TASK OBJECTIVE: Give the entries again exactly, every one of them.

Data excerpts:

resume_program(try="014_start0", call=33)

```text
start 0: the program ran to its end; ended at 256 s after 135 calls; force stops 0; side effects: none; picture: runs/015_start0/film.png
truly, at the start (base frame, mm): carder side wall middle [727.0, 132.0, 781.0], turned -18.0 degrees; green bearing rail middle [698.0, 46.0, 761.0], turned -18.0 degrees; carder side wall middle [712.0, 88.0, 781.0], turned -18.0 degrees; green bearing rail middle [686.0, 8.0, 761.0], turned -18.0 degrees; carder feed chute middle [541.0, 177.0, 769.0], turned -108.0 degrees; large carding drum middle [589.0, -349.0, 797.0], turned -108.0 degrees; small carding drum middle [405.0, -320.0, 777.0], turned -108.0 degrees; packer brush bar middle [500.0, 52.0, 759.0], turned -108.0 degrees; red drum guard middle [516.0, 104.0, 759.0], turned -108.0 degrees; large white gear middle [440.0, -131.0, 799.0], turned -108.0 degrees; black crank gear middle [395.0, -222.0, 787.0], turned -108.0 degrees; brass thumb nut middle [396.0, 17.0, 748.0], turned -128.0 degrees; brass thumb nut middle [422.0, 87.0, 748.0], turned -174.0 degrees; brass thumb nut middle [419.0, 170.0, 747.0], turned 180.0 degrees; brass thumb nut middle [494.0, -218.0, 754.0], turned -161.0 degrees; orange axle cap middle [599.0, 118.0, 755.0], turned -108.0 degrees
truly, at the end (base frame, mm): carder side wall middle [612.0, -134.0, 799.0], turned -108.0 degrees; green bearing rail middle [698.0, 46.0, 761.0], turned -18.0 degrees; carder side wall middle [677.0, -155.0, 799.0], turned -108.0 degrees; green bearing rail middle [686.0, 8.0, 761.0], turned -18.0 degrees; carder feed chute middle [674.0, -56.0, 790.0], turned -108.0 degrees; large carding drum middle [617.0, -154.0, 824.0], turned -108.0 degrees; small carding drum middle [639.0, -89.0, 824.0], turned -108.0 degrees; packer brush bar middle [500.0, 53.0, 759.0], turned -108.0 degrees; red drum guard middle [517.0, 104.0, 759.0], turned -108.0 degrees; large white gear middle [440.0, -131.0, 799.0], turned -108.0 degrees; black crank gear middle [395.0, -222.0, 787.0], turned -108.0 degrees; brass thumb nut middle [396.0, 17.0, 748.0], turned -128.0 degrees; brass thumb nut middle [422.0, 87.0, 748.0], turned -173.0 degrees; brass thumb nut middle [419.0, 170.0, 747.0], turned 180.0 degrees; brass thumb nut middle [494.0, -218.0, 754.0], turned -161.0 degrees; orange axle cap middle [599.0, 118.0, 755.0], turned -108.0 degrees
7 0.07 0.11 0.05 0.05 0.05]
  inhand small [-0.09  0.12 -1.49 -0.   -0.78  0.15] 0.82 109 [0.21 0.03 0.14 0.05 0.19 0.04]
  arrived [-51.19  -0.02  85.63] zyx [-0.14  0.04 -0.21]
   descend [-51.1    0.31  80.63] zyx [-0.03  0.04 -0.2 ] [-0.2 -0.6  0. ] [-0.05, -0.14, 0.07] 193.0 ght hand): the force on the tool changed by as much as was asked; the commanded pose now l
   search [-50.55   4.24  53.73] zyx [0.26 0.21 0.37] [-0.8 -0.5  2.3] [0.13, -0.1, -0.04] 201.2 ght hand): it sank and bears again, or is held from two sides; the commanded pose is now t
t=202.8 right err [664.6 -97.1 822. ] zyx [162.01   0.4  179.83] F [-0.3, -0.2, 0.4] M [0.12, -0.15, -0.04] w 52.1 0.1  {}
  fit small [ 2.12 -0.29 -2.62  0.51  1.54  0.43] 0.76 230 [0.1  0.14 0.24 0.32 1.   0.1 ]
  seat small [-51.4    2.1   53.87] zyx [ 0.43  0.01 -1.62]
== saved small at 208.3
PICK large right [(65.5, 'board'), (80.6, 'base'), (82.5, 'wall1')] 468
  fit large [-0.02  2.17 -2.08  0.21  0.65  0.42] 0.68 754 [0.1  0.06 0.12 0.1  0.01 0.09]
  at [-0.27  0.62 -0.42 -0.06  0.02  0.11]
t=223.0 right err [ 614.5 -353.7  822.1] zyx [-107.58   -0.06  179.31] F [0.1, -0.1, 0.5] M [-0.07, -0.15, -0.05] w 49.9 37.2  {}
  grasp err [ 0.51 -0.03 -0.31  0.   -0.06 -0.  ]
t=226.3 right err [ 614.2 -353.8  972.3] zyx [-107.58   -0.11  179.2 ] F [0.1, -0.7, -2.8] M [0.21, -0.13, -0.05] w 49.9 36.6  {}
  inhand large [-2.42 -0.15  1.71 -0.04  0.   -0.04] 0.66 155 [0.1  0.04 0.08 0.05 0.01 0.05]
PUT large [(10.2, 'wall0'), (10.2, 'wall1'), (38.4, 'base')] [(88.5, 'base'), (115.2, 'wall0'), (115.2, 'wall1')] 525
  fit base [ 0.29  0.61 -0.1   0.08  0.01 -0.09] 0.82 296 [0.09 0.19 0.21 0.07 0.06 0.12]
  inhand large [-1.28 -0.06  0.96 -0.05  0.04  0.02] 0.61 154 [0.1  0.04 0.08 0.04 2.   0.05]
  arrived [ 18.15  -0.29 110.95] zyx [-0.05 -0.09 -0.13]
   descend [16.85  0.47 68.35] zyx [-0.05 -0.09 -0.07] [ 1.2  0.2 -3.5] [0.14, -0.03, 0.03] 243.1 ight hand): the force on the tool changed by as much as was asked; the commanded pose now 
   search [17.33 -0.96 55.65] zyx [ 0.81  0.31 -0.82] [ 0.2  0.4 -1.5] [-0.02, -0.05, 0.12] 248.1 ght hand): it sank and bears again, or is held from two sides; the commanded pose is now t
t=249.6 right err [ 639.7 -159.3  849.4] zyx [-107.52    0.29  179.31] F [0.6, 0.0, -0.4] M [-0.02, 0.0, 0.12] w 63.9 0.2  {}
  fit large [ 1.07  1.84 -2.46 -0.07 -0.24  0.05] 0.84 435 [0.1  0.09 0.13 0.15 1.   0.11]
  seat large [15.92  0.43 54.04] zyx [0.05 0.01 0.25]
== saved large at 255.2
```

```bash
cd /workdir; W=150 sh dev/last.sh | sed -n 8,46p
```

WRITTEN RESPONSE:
resume_program(try="014_start0", call=33)

```text
start 0: the program ran to its end; ended at 256 s after 135 calls; force stops 0; side effects: none; picture: runs/015_start0/film.png
truly, at the start (base frame, mm): carder side wall middle [727.0, 132.0, 781.0], turned -18.0 degrees; green bearing rail middle [698.0, 46.0, 761.0], turned -18.0 degrees; carder side wall middle [712.0, 88.0, 781.0], turned -18.0 degrees; green bearing rail middle [686.0, 8.0, 761.0], turned -18.0 degrees; carder feed chute middle [541.0, 177.0, 769.0], turned -108.0 degrees; large carding drum middle [589.0, -349.0, 797.0], turned -108.0 degrees; small carding drum middle [405.0, -320.0, 777.0], turned -108.0 degrees; packer brush bar middle [500.0, 52.0, 759.0], turned -108.0 degrees; red drum guard middle [516.0, 104.0, 759.0], turned -108.0 degrees; large white gear middle [440.0, -131.0, 799.0], turned -108.0 degrees; black crank gear middle [395.0, -222.0, 787.0], turned -108.0 degrees; brass thumb nut middle [396.0, 17.0, 748.0], turned -128.0 degrees; brass thumb nut middle [422.0, 87.0, 748.0], turned -174.0 degrees; brass thumb nut middle [419.0, 170.0, 747.0], turned 180.0 degrees; brass thumb nut middle [494.0, -218.0, 754.0], turned -161.0 degrees; orange axle cap middle [599.0, 118.0, 755.0], turned -108.0 degrees
truly, at the end (base frame, mm): carder side wall middle [612.0, -134.0, 799.0], turned -108.0 degrees; green bearing rail middle [698.0, 46.0, 761.0], turned -18.0 degrees; carder side wall middle [677.0, -155.0, 799.0], turned -108.0 degrees; green bearing rail middle [686.0, 8.0, 761.0], turned -18.0 degrees; carder feed chute middle [674.0, -56.0, 790.0], turned -108.0 degrees; large carding drum middle [617.0, -154.0, 824.0], turned -108.0 degrees; small carding drum middle [639.0, -89.0, 824.0], turned -108.0 degrees; packer brush bar middle [500.0, 53.0, 759.0], turned -108.0 degrees; red drum guard middle [517.0, 104.0, 759.0], turned -108.0 degrees; large white gear middle [440.0, -131.0, 799.0], turned -108.0 degrees; black crank gear middle [395.0, -222.0, 787.0], turned -108.0 degrees; brass thumb nut middle [396.0, 17.0, 748.0], turned -128.0 degrees; brass thumb nut middle [422.0, 87.0, 748.0], turned -173.0 degrees; brass thumb nut middle [419.0, 170.0, 747.0], turned 180.0 degrees; brass thumb nut middle [494.0, -218.0, 754.0], turned -161.0 degrees; orange axle cap middle [599.0, 118.0, 755.0], turned -108.0 degrees
7 0.07 0.11 0.05 0.05 0.05]
  inhand small [-0.09  0.12 -1.49 -0.   -0.78  0.15] 0.82 109 [0.21 0.03 0.14 0.05 0.19 0.04]
  arrived [-51.19  -0.02  85.63] zyx [-0.14  0.04 -0.21]
   descend [-51.1    0.31  80.63] zyx [-0.03  0.04 -0.2 ] [-0.2 -0.6  0. ] [-0.05, -0.14, 0.07] 193.0 ght hand): the force on the tool changed by as much as was asked; the commanded pose now l
   search [-50.55   4.24  53.73] zyx [0.26 0.21 0.37] [-0.8 -0.5  2.3] [0.13, -0.1, -0.04] 201.2 ght hand): it sank and bears again, or is held from two sides; the commanded pose is now t
t=202.8 right err [664.6 -97.1 822. ] zyx [162.01   0.4  179.83] F [-0.3, -0.2, 0.4] M [0.12, -0.15, -0.04] w 52.1 0.1  {}
  fit small [ 2.12 -0.29 -2.62  0.51  1.54  0.43] 0.76 230 [0.1  0.14 0.24 0.32 1.   0.1 ]
  seat small [-51.4    2.1   53.87] zyx [ 0.43  0.01 -1.62]
== saved small at 208.3
PICK large right [(65.5, 'board'), (80.6, 'base'), (82.5, 'wall1')] 468
  fit large [-0.02  2.17 -2.08  0.21  0.65  0.42] 0.68 754 [0.1  0.06 0.12 0.1  0.01 0.09]
  at [-0.27  0.62 -0.42 -0.06  0.02  0.11]
t=223.0 right err [ 614.5 -353.7  822.1] zyx [-107.58   -0.06  179.31] F [0.1, -0.1, 0.5] M [-0.07, -0.15, -0.05] w 49.9 37.2  {}
  grasp err [ 0.51 -0.03 -0.31  0.   -0.06 -0.  ]
t=226.3 right err [ 614.2 -353.8  972.3] zyx [-107.58   -0.11  179.2 ] F [0.1, -0.7, -2.8] M [0.21, -0.13, -0.05] w 49.9 36.6  {}
  inhand large [-2.42 -0.15  1.71 -0.04  0.   -0.04] 0.66 155 [0.1  0.04 0.08 0.05 0.01 0.05]
PUT large [(10.2, 'wall0'), (10.2, 'wall1'), (38.4, 'base')] [(88.5, 'base'), (115.2, 'wall0'), (115.2, 'wall1')] 525
  fit base [ 0.29  0.61 -0.1   0.08  0.01 -0.09] 0.82 296 [0.09 0.19 0.21 0.07 0.06 0.12]
  inhand large [-1.28 -0.06  0.96 -0.05  0.04  0.02] 0.61 154 [0.1  0.04 0.08 0.04 2.   0.05]
  arrived [ 18.15  -0.29 110.95] zyx [-0.05 -0.09 -0.13]
   descend [16.85  0.47 68.35] zyx [-0.05 -0.09 -0.07] [ 1.2  0.2 -3.5] [0.14, -0.03, 0.03] 243.1 ight hand): the force on the tool changed by as much as was asked; the commanded pose now 
   search [17.33 -0.96 55.65] zyx [ 0.81  0.31 -0.82] [ 0.2  0.4 -1.5] [-0.02, -0.05, 0.12] 248.1 ght hand): it sank and bears again, or is held from two sides; the commanded pose is now t
t=249.6 right err [ 639.7 -159.3  849.4] zyx [-107.52    0.29  179.31] F [0.6, 0.0, -0.4] M [-0.02, 0.0, 0.12] w 63.9 0.2  {}
  fit large [ 1.07  1.84 -2.46 -0.07 -0.24  0.05] 0.84 435 [0.1  0.09 0.13 0.15 1.   0.11]
  seat large [15.92  0.43 54.04] zyx [0.05 0.01 0.25]
== saved large at 255.2
```

```bash
cd /workdir; W=150 sh dev/last.sh | sed -n 8,46p
```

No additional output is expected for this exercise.